Kalau pada periode kepengurusan BEM KM UGM 2013, pengurusan pindah ini bisa dikoordinir oleh lembaga tersebut secara kolektif karena telah bekerjasama dengan KPUD. 2014 kali ini masing-masing spesies mahasiswa UGM rantauan semacam aku begini harus bergerak mandiri mengurus ke Panitia Pemungutan Suara (PPS) di kampung halamannya atau ke KPUD Sleman. No problem, aku lakukan benar-benar secara mandiri dan nyatanya mudah juga sederhana. Berikut proses-proses yang aku tempuh;

  1. Mantengin berita yang valid tentang proses pengajuan pindah memilih. Untuk di Sleman, batas maksimal waktu pelayanan mengurus kepindahan memilih oleh KPUD-nya adalah tanggal 29 Maret 2014, pukul 12.00 WIY.
  2. Menyiapkan fotokopian KTP. Fotokopian ini nanti diserahkan ke petugas di KPUD sembari menunjukkan KTP asli.
  3. Mengisi formulir permohonan pindah memilih. Isinya biodata diri kita beserta No. KTP, alamat asal dan alamat domisili selama di Jogja.
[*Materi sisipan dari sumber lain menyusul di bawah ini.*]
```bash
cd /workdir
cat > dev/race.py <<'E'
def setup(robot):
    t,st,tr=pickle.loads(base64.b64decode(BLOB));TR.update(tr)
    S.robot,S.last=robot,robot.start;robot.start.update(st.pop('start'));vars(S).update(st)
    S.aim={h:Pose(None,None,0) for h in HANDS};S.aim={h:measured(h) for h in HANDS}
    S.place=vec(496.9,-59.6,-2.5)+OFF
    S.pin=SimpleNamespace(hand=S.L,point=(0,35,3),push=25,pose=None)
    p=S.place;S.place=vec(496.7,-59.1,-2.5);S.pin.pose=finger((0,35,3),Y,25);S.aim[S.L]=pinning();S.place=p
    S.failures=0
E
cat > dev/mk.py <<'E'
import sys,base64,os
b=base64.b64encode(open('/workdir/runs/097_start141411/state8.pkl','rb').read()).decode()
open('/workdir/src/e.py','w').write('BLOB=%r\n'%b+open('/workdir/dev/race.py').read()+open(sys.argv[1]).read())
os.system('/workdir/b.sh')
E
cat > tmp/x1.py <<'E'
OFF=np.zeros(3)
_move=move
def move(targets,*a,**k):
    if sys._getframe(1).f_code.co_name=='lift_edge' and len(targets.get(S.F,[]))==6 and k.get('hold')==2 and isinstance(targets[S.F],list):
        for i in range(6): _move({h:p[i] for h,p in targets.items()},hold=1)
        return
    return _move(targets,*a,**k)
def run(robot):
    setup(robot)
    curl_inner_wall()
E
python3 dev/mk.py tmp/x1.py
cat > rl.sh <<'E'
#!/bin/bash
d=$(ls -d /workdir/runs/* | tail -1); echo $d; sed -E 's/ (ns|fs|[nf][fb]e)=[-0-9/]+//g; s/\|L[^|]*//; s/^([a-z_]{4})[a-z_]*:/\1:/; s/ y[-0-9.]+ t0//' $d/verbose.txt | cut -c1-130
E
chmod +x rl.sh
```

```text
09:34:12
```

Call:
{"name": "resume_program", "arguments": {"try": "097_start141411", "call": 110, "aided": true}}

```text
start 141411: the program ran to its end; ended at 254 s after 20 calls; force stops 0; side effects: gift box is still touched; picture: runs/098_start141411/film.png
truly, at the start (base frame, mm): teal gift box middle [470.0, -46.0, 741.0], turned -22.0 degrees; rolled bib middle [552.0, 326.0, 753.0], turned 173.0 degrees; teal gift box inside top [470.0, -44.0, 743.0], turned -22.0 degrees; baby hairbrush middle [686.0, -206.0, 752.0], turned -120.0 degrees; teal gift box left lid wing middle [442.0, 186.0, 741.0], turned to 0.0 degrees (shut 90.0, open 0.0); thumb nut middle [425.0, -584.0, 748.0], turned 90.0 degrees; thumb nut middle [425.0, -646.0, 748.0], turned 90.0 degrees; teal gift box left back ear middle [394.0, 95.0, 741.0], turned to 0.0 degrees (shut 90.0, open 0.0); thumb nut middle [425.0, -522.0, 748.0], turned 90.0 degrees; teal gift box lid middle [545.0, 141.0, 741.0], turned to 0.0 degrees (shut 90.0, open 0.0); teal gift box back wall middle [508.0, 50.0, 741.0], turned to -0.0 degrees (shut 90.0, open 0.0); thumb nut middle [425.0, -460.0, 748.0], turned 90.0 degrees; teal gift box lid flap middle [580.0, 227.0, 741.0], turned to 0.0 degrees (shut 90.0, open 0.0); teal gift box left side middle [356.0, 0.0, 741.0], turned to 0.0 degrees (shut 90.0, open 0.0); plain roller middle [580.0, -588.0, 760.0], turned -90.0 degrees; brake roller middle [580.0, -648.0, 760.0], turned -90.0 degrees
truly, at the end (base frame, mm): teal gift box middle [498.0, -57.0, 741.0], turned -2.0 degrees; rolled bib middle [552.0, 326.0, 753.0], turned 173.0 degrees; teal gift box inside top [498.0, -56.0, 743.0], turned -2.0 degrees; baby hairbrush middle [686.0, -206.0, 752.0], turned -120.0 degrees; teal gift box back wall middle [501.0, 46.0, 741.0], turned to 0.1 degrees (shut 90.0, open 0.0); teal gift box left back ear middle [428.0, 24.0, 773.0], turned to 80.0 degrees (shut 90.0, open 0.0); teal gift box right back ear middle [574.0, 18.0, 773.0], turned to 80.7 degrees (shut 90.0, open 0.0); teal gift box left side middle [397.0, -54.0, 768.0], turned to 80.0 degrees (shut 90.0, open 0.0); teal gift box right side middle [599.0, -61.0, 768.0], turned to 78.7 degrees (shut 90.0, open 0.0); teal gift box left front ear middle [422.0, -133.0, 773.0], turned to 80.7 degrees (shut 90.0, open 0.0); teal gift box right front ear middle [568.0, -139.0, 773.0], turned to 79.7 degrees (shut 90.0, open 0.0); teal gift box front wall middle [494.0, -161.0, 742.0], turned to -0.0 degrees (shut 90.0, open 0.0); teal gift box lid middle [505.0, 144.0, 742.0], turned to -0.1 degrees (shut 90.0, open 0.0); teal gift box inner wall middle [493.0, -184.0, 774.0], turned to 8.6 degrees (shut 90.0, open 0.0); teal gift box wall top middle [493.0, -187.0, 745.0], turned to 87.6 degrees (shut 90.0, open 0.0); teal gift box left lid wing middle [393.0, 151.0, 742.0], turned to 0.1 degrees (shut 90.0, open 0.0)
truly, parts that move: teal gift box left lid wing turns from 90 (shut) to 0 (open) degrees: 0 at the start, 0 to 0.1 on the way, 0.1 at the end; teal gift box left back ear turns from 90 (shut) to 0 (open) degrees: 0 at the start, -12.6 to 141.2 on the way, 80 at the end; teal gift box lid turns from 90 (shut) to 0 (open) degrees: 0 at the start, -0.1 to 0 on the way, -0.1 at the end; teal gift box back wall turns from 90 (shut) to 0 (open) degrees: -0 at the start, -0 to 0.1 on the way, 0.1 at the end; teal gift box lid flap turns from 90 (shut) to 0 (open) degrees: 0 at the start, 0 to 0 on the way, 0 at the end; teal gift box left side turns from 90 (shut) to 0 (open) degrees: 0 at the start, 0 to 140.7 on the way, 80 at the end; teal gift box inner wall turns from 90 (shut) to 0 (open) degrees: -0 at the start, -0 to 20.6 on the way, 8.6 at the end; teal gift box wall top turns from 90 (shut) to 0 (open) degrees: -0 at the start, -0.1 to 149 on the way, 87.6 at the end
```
  4. Petugas kemudian akan memeriksa status pendaftaran kita, apakah terdaftar dalam DPT di daerah asal kita, ataukah belum. Kalau belum? Katanya ada 2 pilihan; 1) mengurus ke PPS daerah asal; 2) cukup datang saja pas hari pencoblosan, membawa KTP, diberi jatah mencoblos di satu jam terakhir masa pencoblosan (pukul 12.00-13.00) dengan kondisi ketidakpastian “apakah masih ada surat suara yang tersisa untuk kita?” *konon kata PPS, tiap TPS dikasih lebihan 20% dari jumlah DPT di TPS tersebut*
  5. Menunggu panggilan selesainya pembuatan Surat Pemberitahuan Daftar Pemilih Tambahan (DPTb). Surat ini yang disebut surat model A-5. Setelah selesai, kita diminta mendatangi kantor Desa daerah domisili kita, di sana kita akan menemui PPS untuk pengesahan surat model A-5 dan penempatan TPS tempat kita pindah memilih. Aku akhirnya mendatangi kantor Desa Sinduadi, lokasinya di Selatan stasiun TVRI Yogyakarta, Jalan Magelang, lalu dimasukkan ke DPTb di TPS Sendowo, SDN Percobaan.
  6. Oleh PPS, surat model A-5 dibagi menjadi dua bagian, bagian 1 untuk kita bawa sewaktu nanti ke TPS, bagian 2-nya diarsipkan oleh PPS.




Begitu saja kira-kira ceritanya, mudah dan sederhana kan? Jangan lupa juga, tanggung jawab kita berikutnya adalah memilih anggota legislatif --tingkat Kabupaten (DPRD Kabupaten Sleman), Provinsi (DPRD Provinsi DIY), Nasional (DPR RI), dan Dewan Perwakilan Daerah (DPD RI Wakil Yogyakarta)-- yang amanah. So sebelumnya harus mengenali mereka baik-baik dari aspek track record pribadi juga partai yang mengusungnya. Profil Partai Politik dan Calon Anggota Legislatif termuat secara terbatas di situs www.kpu.go.id. Selamat memilih, selamat berkontribusi.